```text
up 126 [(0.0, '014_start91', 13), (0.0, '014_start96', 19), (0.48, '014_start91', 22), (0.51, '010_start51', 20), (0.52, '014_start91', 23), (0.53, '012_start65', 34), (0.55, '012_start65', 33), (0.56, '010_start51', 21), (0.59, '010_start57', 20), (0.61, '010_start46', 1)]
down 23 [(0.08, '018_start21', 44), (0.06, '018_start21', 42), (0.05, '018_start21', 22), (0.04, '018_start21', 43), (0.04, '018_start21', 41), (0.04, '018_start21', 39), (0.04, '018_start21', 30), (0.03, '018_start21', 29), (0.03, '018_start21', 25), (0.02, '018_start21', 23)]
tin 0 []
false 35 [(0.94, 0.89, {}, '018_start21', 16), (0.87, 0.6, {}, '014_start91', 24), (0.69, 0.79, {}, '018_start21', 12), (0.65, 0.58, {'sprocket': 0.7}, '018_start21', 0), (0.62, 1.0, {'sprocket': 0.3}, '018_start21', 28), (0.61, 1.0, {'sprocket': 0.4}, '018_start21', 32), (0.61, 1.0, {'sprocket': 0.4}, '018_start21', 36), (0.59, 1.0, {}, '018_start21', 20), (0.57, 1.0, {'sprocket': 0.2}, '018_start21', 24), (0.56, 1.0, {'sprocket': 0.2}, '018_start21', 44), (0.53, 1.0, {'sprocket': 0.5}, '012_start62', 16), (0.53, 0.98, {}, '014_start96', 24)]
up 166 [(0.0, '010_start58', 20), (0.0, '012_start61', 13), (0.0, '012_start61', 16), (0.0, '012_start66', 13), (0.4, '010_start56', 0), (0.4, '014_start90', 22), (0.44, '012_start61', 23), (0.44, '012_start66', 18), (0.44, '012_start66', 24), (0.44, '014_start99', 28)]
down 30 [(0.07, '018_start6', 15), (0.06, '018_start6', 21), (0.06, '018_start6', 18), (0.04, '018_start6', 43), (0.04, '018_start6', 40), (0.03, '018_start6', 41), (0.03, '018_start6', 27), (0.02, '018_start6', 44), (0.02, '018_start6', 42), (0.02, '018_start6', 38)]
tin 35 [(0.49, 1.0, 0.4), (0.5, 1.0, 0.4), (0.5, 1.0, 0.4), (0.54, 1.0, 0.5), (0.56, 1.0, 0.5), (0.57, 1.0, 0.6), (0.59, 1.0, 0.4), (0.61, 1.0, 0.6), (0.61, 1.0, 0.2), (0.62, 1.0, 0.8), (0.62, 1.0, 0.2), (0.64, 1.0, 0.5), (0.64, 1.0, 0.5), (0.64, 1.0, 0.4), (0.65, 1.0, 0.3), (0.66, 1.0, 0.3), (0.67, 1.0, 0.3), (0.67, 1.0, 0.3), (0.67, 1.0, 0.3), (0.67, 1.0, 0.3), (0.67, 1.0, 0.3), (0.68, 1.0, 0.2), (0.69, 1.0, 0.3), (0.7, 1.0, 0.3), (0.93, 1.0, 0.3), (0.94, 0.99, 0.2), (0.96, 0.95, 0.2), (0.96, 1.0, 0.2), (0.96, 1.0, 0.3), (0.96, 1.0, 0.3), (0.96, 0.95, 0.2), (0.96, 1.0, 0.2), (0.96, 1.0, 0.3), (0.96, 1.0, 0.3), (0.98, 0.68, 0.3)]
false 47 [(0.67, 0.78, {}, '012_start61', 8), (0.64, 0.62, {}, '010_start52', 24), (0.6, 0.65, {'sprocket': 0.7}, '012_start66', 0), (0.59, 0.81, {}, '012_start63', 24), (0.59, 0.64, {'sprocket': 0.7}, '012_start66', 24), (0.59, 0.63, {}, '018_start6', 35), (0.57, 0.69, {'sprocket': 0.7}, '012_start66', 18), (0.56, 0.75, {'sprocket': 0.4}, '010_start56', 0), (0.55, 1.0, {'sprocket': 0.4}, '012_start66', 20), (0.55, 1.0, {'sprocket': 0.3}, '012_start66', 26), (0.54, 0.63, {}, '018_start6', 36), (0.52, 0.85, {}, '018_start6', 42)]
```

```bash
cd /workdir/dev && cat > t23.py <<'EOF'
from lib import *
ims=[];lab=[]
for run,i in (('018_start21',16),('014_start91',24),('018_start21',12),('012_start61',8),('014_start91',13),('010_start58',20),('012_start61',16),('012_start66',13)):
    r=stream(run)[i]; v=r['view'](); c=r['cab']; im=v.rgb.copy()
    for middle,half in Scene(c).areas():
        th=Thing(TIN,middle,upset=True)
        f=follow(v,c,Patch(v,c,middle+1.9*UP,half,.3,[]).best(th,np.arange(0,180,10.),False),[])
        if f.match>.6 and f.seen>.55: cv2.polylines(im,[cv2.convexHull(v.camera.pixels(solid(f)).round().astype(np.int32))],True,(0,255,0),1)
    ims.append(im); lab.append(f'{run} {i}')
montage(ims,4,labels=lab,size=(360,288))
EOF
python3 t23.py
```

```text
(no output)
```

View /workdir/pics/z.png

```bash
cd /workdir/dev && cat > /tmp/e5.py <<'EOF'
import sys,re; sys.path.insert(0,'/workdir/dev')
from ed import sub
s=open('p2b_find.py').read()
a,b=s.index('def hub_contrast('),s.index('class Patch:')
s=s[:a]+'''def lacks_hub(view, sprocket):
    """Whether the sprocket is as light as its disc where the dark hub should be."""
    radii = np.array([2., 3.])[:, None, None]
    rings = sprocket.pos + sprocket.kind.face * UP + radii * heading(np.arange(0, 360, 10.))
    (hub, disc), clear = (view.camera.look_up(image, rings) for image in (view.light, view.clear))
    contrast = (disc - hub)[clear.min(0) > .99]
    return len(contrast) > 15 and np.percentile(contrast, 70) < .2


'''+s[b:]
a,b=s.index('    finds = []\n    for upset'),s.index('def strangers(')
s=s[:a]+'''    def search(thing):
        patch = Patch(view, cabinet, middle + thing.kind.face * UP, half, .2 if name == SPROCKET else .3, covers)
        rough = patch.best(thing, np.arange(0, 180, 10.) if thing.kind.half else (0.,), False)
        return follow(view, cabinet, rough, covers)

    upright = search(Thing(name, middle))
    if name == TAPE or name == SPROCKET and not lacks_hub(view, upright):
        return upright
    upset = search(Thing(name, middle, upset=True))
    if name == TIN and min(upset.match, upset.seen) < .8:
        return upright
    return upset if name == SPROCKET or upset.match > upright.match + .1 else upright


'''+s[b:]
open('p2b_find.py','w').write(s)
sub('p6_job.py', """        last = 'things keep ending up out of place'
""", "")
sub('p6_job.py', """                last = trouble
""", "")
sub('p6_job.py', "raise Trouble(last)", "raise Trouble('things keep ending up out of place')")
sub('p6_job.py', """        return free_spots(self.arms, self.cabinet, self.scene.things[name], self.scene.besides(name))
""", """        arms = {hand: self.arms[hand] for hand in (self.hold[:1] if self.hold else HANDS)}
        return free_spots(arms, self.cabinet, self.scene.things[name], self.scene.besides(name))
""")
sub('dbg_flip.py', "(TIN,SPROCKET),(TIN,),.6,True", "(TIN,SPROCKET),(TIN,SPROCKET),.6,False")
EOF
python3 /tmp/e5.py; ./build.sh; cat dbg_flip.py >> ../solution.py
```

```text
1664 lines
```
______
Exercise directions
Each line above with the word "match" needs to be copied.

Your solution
        if f.match>.6 and f.seen>.55: cv2.polylines(im,[cv2.convexHull(v.camera.pixels(solid(f)).round().astype(np.int32))],True,(0,255,0),1)
    if name == TIN and min(upset.match, upset.seen) < .8:
    return upset if name == SPROCKET or upset.match > upright.match + .1 else upright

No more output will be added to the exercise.